On the other hand, the alternative implication/equivalence defining intuitionistic fields
$$(\dagger):\qquad\forall s: \neg(s\text{ invertible})\Rightarrow (s=0)\quad\Longleftrightarrow\quad \forall s: \neg(s\text{ invertible})\Leftrightarrow (s=0)$$
does hold for reduced schemes. Also, with this definition you can quickly prove that
$$s\text{ nilpotent}\quad\Longrightarrow\quad s=0$$
since $s\text{ nilpotent}\Rightarrow\neg(s\text{ invertible})$. 
Source: Ingo Blechschmidt's paper is a very interesting and pleasant read on all of this.
A: Here is a model of a field in which it is not true that every nilpotent is zero.  The model will be the presheaf of commutative rings:
$$\mathbb{Z} / 4\mathbb{Z} \overset{\pi}{\rightarrow} \mathbb{Z} / 2\mathbb{Z}.$$
To see this satisfies the field axiom $\forall x, x \ne 0 \rightarrow \exists y, xy = 1$: first, it clearly holds at the level of $\mathbb{Z} / 2 \mathbb{Z}$.  As for the level of $\mathbb{Z} / 4 \mathbb{Z}$, if $x \in \mathbb{Z} / 4 \mathbb{Z}$, suppose $x \ne 0$ evaluates to true at that level.  Then by definition of the interpretation of a negation, that implies $\pi(x) \ne 0$, so $x = 1 + 4\mathbb{Z}$ or $x = 3 + 4\mathbb{Z}$.  In either case, $x$ has an inverse at the level of $\mathbb{Z} / 4 \mathbb{Z}$.

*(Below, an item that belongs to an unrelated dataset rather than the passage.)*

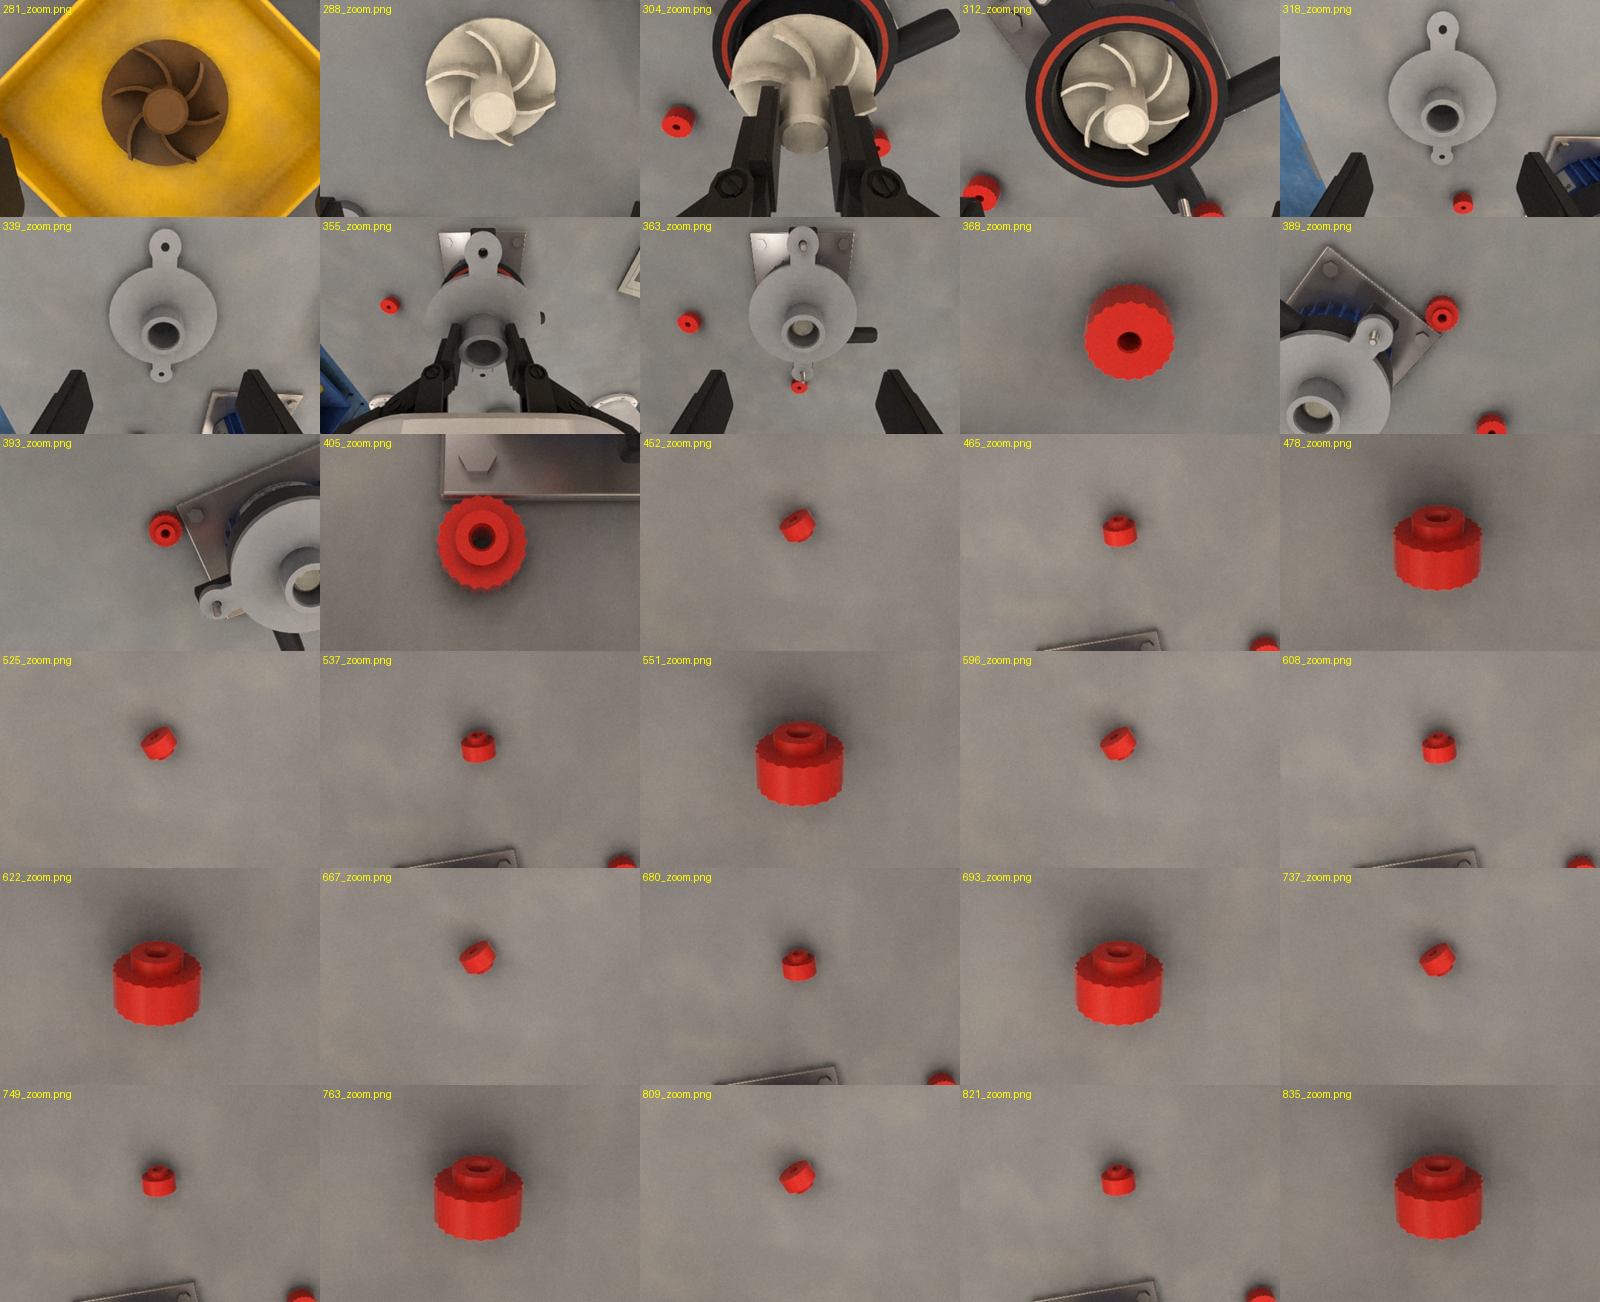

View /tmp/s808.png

However, $x = 2 + 4 \mathbb{Z}$ is nilpotent, whereas $x = 0$ does not evaluate to true at the level of $\mathbb{Z} / 4 \mathbb{Z}$.  (Note, though, that $\lnot(x \ne 0)$ does evaluate to true, as we would expect from the usual argument -- valid intuitionistically -- that in a field, products of nonzero elements are nonzero.)